Outro ponto interessante são os próprios medicamentos receitados pelos médicos para as pessoas que necessitam de alguma cura. Também é uma intervenção medicamentosa. A diferença, e aí talvez esteja o grande diferencial, é que medicamentos prescritos são direcionados para terapia, tratamentos e não para pessoas que não possuem deficiência. Até que ponto é correto fazermos uso de medicamentos direcionados à pessoas com alguma falta a ser suprida pelos fámacos sendo nós pessoas sãs?


Pensando além de nossa época, imaginemos uma época em que os Nas já estejam liberados para usarmos à vontade. Será que haverá uma distribuição igualitária? Pelos benefícios prometidos, serão fármacos extremamente caros e isso restringiria o consumo a somente aqueles que tivessem condições financeiras para comprá-los. Se mesmo hoje, muitas pessoas não possuem condições financeiras nem de comprar remédios básicos à sua sobrevivência, imagine o grau que isso alcançaria no futuro. Assim, criaríamos um novo tipo de segregação social. Uma entrevista de emprego, uma prova ou um trabalho de escola nunca mais seriam os mesmos. Para poder fazer frente à uma pessoa usuária de NA, seria necessário qu todos também tomassem ou qualquer tipo de disputa seria injusta. Viveríamos num mundo análogo a uma corrida, onde (se já não bastassem as diferenças individuais na inteligência) algumas pessoas já largariam na frente de outras, constituindo assim uma corrida injusta. Ao mesmo tempo, nos vemos tentados a atingir um estágio de existência pós-humano que talvez comece somente com apliadores de desempenho e termine com a fusão do homem à máquina, quem sabe?


ResearchBlogging.org Gary Stix (0). O cérebro turbinado. Especial Scientific American Brasil, Em busca da consciência. (40), 54-61

Tracey J. Shors. (0). Estimulado, cérebro produz e preserva novas células nervosas. Especial Scientific American Brasil, Em busca da consciência. (40), 61-62




* Felipe Novaes é graduando em Psicologia pela UFRJ e escreve para o blog NERDWORKING

1 comentários:

Anônimo disse...

Muitas pessoas imaginam que estes medicamentos são capazes de aumentar a inteligência, quando na verdade aumentam tão-somente a concentração, o que é bem diferente.
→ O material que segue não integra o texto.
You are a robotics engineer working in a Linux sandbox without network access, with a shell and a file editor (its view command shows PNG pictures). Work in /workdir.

Permitem que o usuário passe horas a fio se debruçando sobre um trabalho ou um estudo sem os desgastes habituais. Mas o cérebro não é uma máquina... a privação de sono, e a própria inteferência dos remédios na bioquímica natural do órgão pode, pelo menos a longo prazo, interferir negativamente nas conexões neuronais, prejudicando o potencial cognitivo do invidíduo no futuro. Moral da história... são necessários muitos e muitos testes laboratoriais antes que se possa emitir um atestado de confiabilidade desses medicamentos para pessoas saudáveis.